The Human Rights Committee acting under the International Covenant on Civil and Political Rights has been one of the main fora for litigation related to the rights of indigenous peoples. The Committee has developed a four-part test to determine whether an interference in the life of an indigenous group, including in its traditional means of livelihood, constitutes a violation of article 27 of the Covenant, protecting the right of the members of a minority to enjoy their own culture.

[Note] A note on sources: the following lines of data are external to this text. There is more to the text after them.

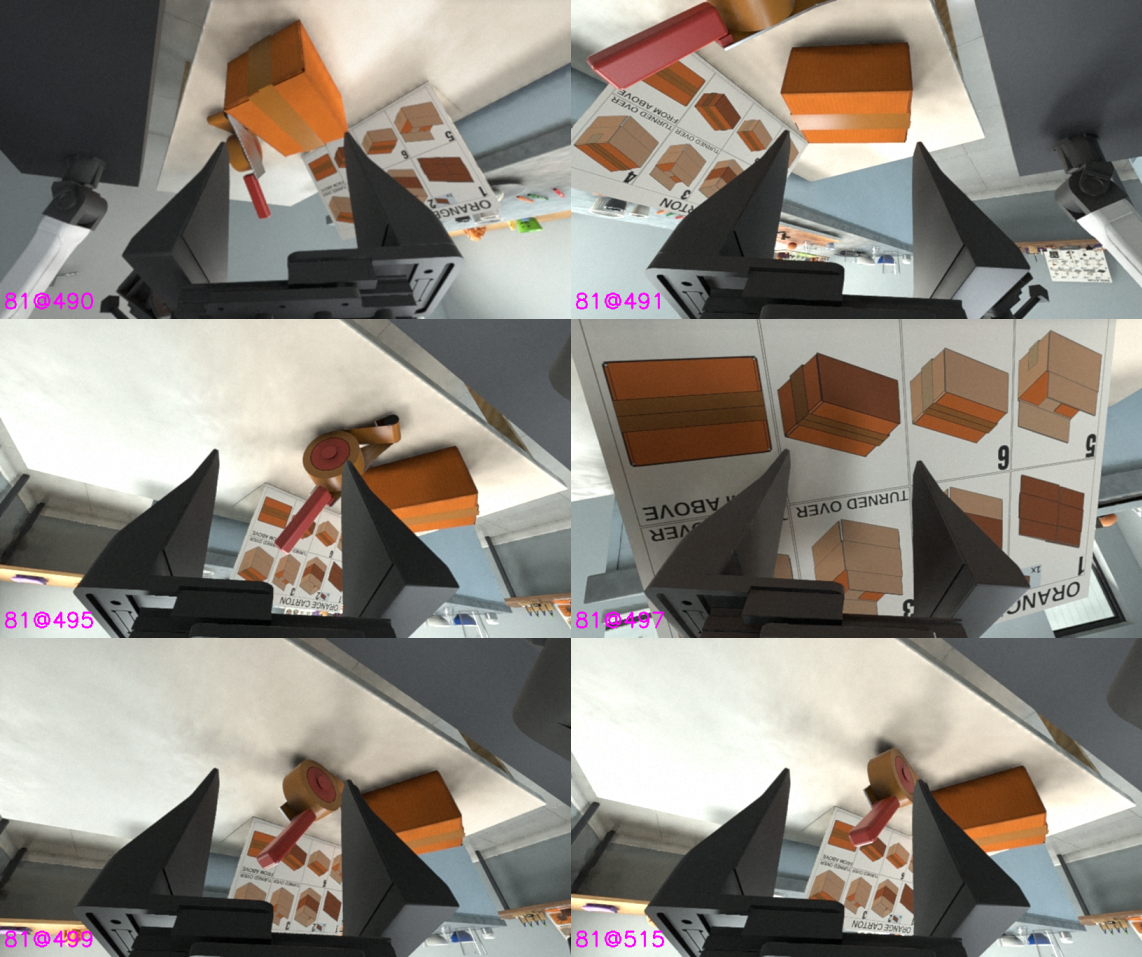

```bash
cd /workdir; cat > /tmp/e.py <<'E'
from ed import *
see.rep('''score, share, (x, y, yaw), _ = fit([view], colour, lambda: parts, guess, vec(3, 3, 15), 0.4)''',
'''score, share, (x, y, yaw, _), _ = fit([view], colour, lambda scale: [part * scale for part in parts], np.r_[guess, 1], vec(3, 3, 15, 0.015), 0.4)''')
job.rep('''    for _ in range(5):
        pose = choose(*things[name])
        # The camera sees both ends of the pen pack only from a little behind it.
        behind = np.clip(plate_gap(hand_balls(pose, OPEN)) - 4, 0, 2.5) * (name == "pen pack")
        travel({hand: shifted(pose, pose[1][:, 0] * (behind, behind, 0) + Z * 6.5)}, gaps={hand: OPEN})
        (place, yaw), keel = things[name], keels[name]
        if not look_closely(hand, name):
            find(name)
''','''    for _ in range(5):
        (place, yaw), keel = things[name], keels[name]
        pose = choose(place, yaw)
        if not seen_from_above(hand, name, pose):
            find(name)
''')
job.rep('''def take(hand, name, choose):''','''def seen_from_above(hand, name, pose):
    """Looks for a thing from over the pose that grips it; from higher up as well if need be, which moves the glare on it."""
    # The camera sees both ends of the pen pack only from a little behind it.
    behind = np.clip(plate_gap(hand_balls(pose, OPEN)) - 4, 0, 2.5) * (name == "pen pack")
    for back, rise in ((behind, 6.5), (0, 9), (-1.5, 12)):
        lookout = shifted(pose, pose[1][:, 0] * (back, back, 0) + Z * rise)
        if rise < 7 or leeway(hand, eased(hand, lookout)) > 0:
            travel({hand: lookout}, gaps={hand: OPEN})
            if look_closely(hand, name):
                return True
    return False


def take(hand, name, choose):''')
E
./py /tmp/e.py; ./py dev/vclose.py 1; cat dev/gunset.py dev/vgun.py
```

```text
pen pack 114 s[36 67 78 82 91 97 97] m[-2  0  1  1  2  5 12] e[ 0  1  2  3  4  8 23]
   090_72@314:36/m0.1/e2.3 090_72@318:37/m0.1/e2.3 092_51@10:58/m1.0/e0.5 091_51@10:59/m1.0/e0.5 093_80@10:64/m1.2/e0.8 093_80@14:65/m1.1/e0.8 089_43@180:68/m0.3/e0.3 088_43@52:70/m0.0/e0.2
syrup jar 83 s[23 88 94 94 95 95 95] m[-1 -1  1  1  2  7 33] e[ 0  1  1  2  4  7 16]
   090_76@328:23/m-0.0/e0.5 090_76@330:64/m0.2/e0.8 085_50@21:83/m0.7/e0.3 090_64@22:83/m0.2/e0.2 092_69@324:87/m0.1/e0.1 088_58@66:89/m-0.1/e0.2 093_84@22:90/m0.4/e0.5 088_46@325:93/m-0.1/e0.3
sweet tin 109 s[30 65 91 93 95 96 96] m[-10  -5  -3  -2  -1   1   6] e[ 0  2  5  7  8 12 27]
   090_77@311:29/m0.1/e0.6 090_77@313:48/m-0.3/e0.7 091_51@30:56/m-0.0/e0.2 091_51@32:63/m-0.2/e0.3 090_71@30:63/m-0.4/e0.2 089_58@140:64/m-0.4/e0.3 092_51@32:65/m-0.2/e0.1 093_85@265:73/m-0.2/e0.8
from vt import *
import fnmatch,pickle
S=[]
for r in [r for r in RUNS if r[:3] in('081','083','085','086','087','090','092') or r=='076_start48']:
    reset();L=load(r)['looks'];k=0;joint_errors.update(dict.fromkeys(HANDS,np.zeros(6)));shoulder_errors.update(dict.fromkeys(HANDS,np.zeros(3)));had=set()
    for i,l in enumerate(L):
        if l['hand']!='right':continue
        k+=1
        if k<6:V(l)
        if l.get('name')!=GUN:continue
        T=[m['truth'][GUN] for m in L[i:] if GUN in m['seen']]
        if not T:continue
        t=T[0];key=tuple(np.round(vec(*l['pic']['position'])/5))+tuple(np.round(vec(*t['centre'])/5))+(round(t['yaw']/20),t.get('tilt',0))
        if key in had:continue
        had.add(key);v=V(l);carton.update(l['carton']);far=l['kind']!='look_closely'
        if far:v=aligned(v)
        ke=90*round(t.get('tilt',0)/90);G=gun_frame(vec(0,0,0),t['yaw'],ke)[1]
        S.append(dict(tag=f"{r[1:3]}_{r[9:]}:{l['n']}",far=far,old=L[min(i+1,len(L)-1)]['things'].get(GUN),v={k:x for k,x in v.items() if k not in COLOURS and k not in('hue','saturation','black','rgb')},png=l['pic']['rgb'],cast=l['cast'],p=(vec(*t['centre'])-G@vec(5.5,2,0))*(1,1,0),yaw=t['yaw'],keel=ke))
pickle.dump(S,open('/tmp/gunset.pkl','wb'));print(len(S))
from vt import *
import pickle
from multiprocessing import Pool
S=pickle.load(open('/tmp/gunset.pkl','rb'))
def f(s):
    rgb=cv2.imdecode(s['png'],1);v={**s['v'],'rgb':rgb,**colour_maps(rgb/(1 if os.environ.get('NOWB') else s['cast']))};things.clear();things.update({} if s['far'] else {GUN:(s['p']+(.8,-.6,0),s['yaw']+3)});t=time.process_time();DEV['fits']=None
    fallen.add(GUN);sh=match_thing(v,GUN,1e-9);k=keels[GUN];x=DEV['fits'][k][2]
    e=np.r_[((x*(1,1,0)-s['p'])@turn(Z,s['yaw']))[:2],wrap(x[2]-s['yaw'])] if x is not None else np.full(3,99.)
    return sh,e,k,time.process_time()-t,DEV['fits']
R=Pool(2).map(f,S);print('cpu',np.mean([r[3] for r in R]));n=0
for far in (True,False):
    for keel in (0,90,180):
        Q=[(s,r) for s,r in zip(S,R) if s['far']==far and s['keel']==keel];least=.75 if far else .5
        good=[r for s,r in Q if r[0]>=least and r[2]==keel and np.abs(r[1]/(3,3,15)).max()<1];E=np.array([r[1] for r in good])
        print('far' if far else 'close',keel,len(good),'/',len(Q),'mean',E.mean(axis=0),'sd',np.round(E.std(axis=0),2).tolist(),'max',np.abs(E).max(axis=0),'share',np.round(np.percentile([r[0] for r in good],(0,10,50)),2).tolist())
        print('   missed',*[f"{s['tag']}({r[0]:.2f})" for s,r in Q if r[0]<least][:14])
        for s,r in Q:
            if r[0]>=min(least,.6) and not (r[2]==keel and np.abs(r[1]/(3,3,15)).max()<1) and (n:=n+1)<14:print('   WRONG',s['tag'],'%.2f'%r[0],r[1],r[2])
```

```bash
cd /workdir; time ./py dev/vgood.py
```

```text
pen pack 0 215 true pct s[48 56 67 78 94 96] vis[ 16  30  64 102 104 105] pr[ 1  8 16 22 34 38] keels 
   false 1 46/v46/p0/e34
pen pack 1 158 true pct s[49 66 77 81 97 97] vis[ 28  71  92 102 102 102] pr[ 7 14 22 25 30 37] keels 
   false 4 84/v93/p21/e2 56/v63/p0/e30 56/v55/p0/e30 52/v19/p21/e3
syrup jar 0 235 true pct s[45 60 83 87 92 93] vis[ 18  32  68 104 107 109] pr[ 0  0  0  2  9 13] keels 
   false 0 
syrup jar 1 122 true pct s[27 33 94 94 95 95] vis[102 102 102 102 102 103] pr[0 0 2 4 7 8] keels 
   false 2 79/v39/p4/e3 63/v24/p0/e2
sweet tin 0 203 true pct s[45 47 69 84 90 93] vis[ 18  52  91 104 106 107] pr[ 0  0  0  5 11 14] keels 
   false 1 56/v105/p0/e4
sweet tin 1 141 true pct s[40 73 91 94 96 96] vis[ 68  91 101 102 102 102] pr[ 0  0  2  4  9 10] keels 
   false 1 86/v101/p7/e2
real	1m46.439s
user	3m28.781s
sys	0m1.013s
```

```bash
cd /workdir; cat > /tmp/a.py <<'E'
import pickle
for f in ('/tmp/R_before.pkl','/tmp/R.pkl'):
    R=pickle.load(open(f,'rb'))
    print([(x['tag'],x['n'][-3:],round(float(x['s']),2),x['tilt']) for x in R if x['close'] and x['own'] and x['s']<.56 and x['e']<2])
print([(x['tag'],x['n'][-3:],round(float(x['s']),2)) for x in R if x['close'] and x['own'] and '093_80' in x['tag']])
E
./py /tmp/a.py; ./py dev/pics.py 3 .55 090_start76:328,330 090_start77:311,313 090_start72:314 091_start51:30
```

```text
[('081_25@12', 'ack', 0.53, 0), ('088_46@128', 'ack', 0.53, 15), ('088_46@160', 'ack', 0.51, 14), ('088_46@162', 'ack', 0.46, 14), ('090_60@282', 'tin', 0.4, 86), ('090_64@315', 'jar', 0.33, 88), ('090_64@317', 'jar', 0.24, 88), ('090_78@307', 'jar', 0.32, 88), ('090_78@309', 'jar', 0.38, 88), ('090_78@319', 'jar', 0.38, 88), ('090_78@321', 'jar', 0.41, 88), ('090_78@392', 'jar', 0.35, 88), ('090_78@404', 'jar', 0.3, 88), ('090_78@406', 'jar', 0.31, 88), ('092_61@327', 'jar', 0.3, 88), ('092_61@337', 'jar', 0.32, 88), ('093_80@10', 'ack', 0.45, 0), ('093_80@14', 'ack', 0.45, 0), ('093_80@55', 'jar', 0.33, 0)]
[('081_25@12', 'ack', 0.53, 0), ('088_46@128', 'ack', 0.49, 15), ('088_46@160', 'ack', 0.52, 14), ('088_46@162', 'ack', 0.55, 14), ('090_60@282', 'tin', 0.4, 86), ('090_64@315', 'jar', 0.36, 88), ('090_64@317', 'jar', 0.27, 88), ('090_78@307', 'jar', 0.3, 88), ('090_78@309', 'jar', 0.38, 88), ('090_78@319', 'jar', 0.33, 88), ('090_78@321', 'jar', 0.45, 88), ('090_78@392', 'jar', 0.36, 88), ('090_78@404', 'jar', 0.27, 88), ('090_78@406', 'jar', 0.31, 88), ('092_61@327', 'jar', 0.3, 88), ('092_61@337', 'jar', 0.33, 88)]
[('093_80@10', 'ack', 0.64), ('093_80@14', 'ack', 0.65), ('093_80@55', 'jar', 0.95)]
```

In the view of the author, however, the Committee has in practice failed to make full use of its own test and has instead often adopted a deferential standard in relation to any explanations received from the respondent state. As a consequence, the Committee’s case law has become inconsistent and unsatisfactory. In his rewriting of the case of Paadar et al. v Finland, decided by the Committee in 2014, the author demonstrates that the Committee’s own test is viable and will need to be integrated with the recognition of indigenous peoples as beneficiaries of the right of all peoples to self-determination and with the notion of ‘free, prior and informed consent’ as embodied in the 2007 United Nations Declaration on the Rights of Indigenous Peoples.